Negative numbers vs subtraction

Following Logo convention, a minus sign with a space before it and none after it is a negative literal, not subtraction:

setxy -6 -21       ; two arguments: the point (-6, -21)
fd 10 - 5          ; one argument: fd 5 (subtraction)
fd 10 -5           ; error — "-5" is a second value, but fd takes one argument

Inside call parentheses the ambiguity disappears: setxy(-6, -21) and fd(10 - 5) mean exactly what they say, with any spacing.

Movement

Command Aliases Effect
fd n forward sew forward n mm (long moves auto-split at stitchlen)
bk n back, backward sew backward n mm
rt deg / lt deg right / left turn right / left
arc deg radius sew along a circle of radius, turning deg in total — positive curves right, negative curves left. Works with every stitch mode (satin arcs!)
up / down penup/pu, pendown/pd needle up = travel as a jump · needle down = sew
setxy x y move to an absolute position
setx x / sety y move one axis at a time
seth deg setheading set the heading absolutely
home return to (0, 0), heading 0
push / pop save the needle state (position, heading, pen) on a stack · jump back to it without sewing. Perfect for branching structures — no more sewing back out of every branch. Max 500 saved states; pop on an empty stack warns and is ignored
cs clearscreen, clear accepted for Logo familiarity; does nothing

Transforms

Like OpenSCAD, NeedleScript has a current transformation matrix (CTM) stack: a transform command takes its arguments then a block, applies a coordinate transform to whatever that block draws, and restores the previous frame at the end. It reads exactly like repeat n [ … ] — native Logo, not a bolted-on DSL — and nests inside-out:

// draw a leaf once; stamp it in four places, each rotated and scaled
def leaf() [
  satin 1.6
  repeat 2 [ repeat 18 [ fd 0.9 rt 5 ] rt 90 ]
  satin 0
]

repeat 4 [
  rotate repcount * 90 [
    translate 20 0 [
      scale 0.8 [ leaf() ]
    ]
  ]
]

Both spellings work, exactly like every other command:

translate 20 0 [ leaf() ]      // classic prefix
translate(20, 0) [ leaf() ]    // glued paren — same thing
Command Effect
translate dx dy [ … ] shift the block by (dx, dy) mm
rotate deg [ … ] rotate the block deg clockwise about the current origin (0 = north, like seth/rt)
rotateabout deg cx cy [ … ] rotate about an explicit pivot (cx, cy)
scale s [ … ] uniform scale
scalexy sx sy [ … ] independent axis scale
mirror deg [ … ] reflect across a line through the origin at heading deg (mirror 0 flips left/right, mirror 90 flips top/bottom)
skew ax ay [ … ] shear by ax / ay degrees
transform a b c d e f [ … ] raw 2×3 affine escape hatch: (x, y) → (a·x + c·y + e, b·x + d·y + f)
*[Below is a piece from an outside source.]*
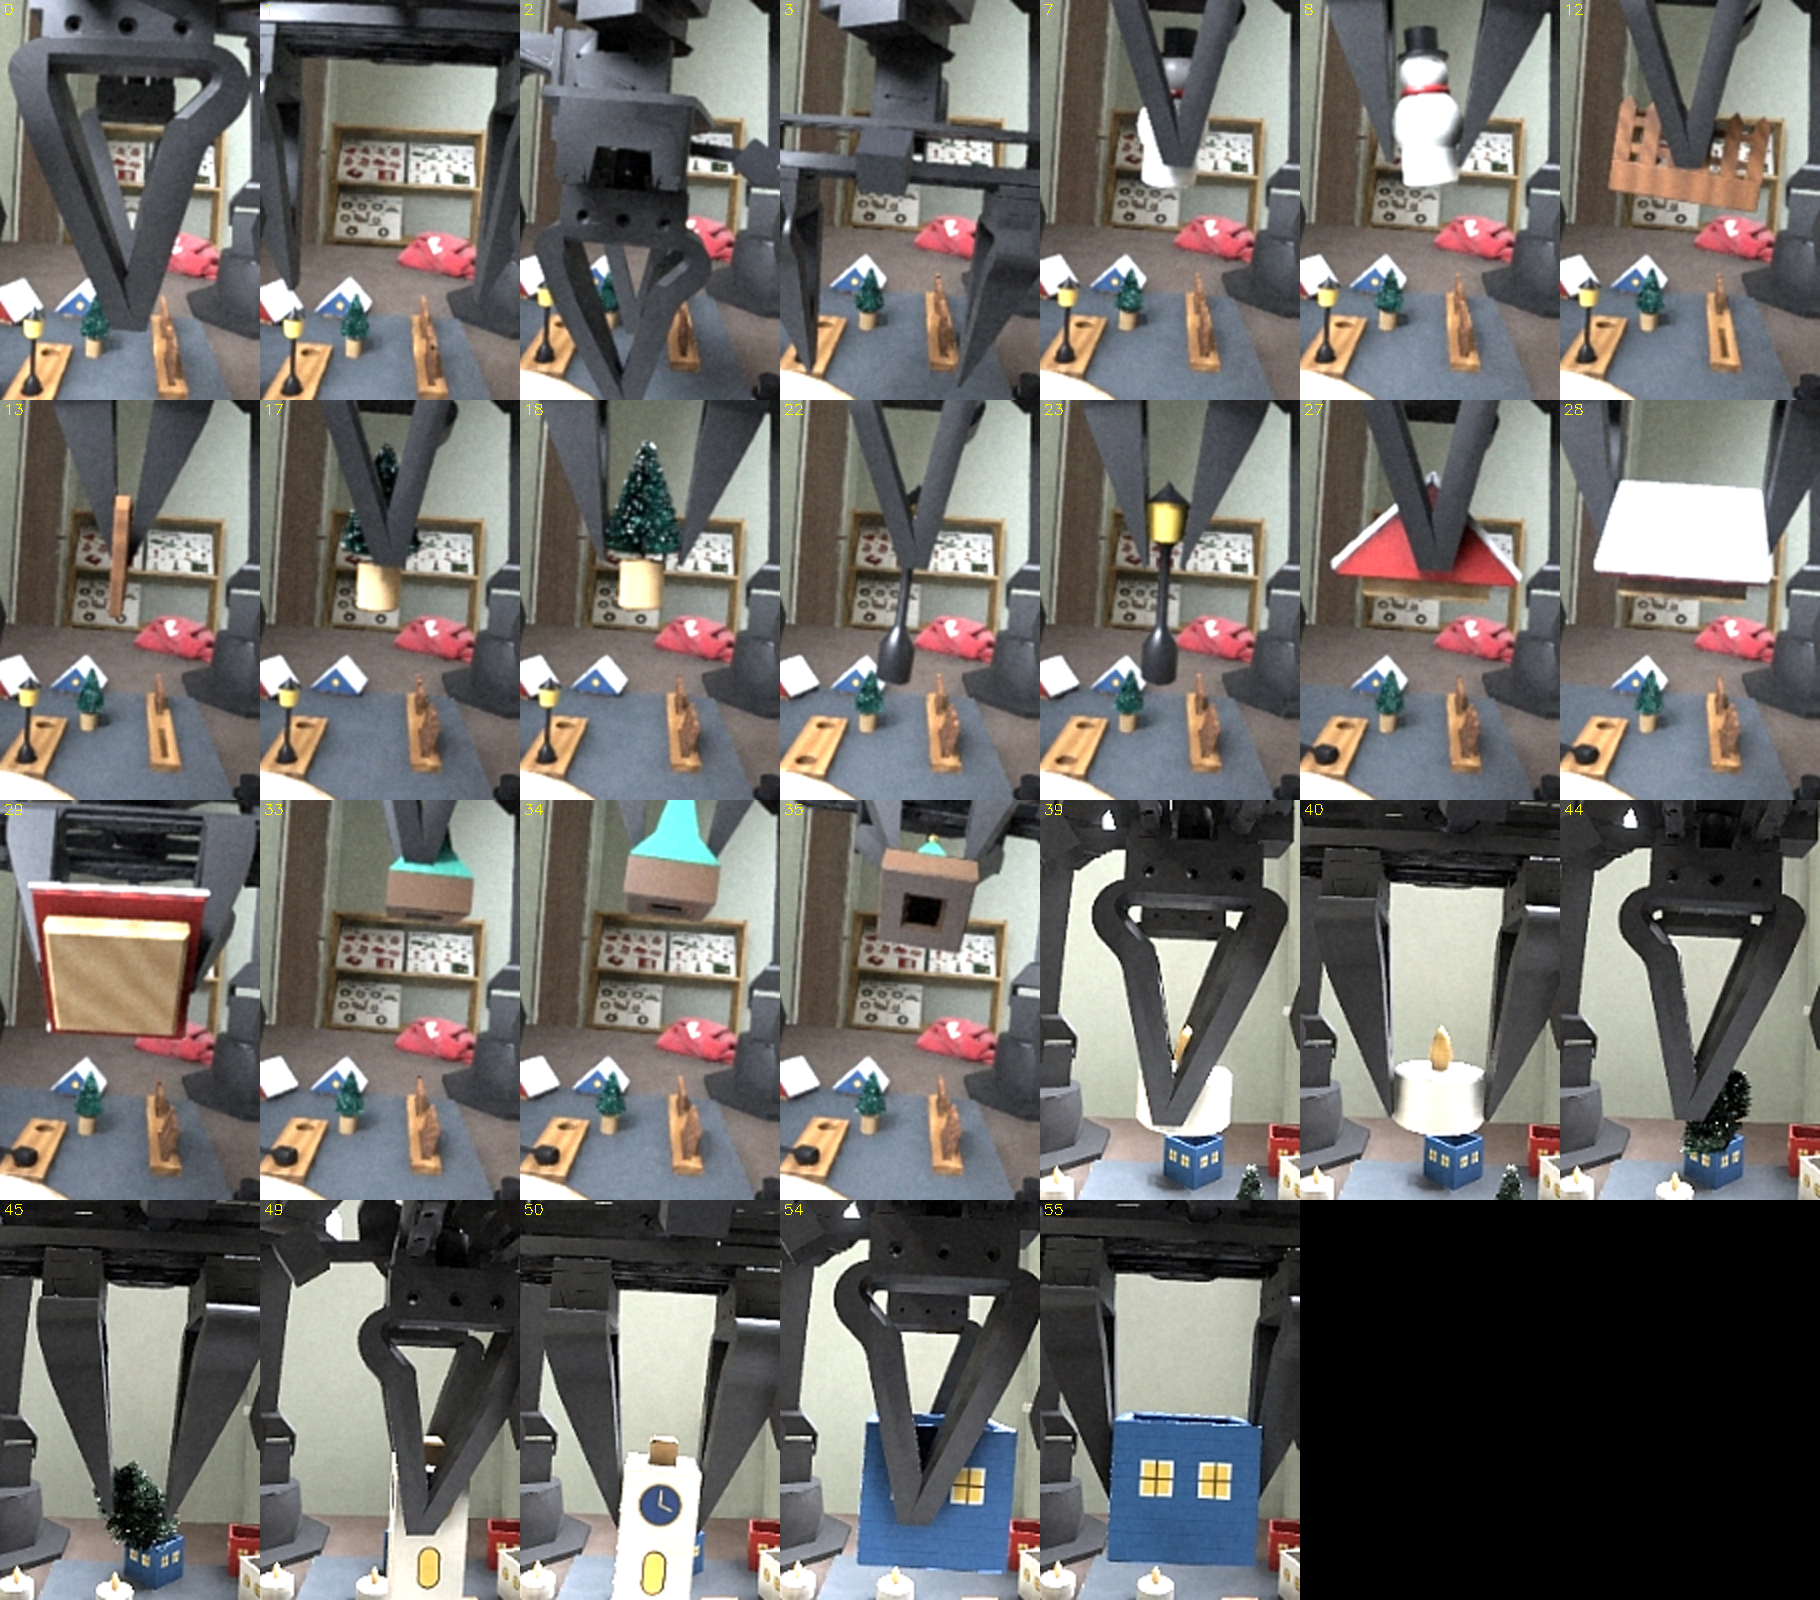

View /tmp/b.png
These are Core built-ins — like movement and stitching, they can't be redefined (so scale, rotate, translate, transform, … are off-limits as variable names; the did-you-mean machinery flags the clash loudly).

The turtle lives in untransformed local space. Inside a transform block, xcor/ycor/distance/pos() all report pre-transform coordinates — the turtle walks normally and only the emitted stitches are mapped. A leaf doesn't know it's been scaled. This keeps reasoning local (a distance(0,0) > 44 guard behaves the same no matter what transform wraps it) and keeps randomness stable (wrapping a motif in a transform draws the same random/scatter values, so nothing downstream reshuffles). setxy is in local space too — "absolute within this block's frame", which is exactly what you want when stamping the same motif in different places. The history queries (coverat and friends) take local points too and map them through the transform, so they read the right patch of fabric in any frame.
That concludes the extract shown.